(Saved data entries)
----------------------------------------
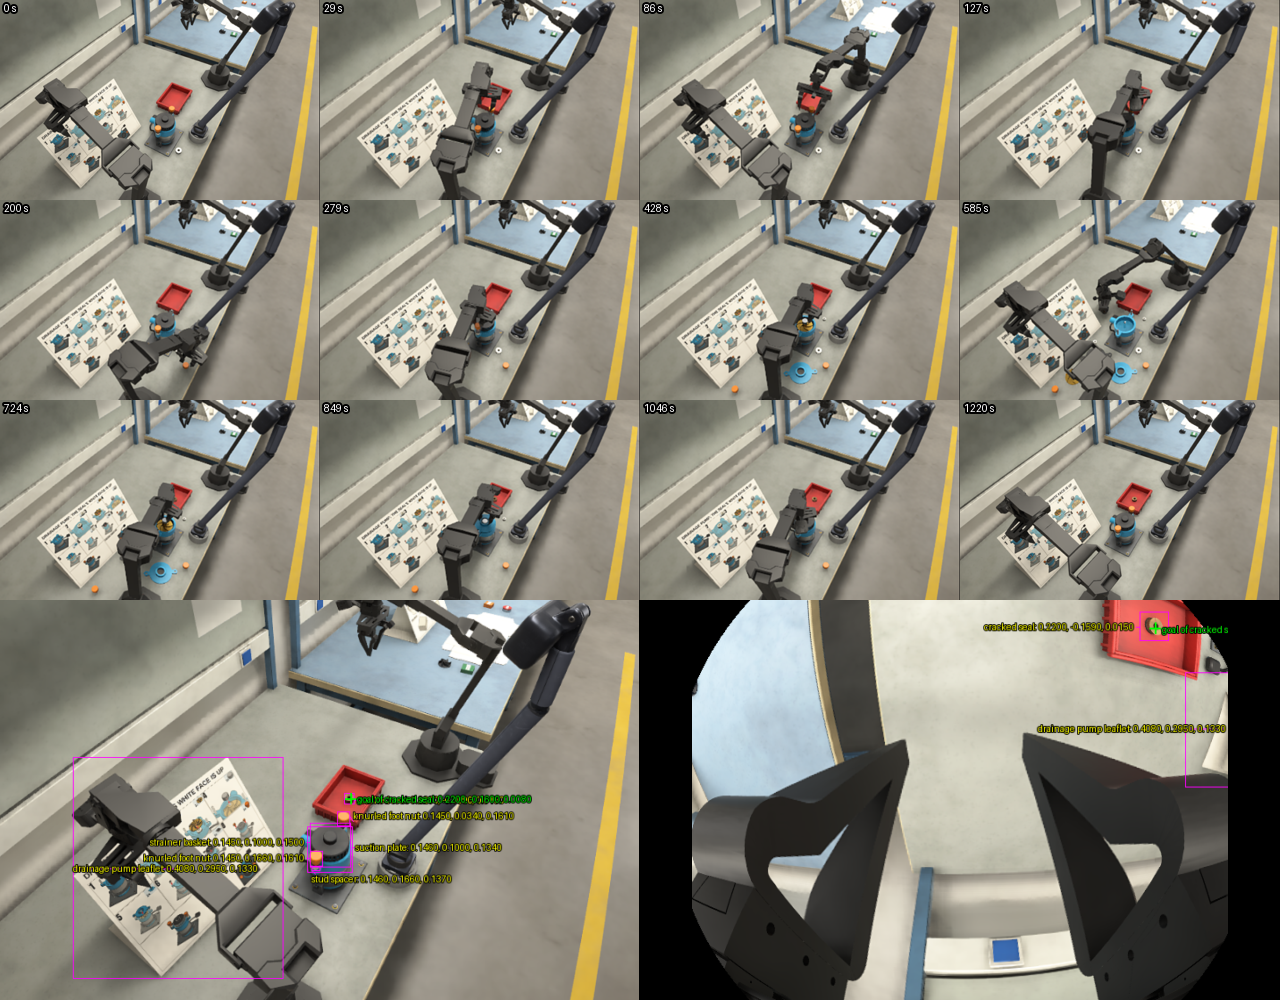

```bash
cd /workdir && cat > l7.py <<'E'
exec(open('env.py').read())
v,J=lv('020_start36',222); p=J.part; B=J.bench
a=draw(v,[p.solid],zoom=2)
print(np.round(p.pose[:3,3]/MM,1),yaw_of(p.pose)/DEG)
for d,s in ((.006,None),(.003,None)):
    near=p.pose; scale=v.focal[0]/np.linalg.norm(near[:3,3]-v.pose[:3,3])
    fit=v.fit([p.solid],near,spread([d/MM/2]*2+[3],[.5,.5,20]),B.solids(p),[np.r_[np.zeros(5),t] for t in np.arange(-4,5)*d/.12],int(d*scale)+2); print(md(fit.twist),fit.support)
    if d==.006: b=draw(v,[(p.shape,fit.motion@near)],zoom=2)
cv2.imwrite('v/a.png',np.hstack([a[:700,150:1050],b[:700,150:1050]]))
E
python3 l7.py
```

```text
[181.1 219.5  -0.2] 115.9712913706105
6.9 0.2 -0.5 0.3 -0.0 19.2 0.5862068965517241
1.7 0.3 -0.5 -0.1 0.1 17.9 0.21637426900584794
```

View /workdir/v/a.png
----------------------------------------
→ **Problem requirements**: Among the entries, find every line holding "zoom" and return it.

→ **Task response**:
a=draw(v,[p.solid],zoom=2)
    if d==.006: b=draw(v,[(p.shape,fit.motion@near)],zoom=2)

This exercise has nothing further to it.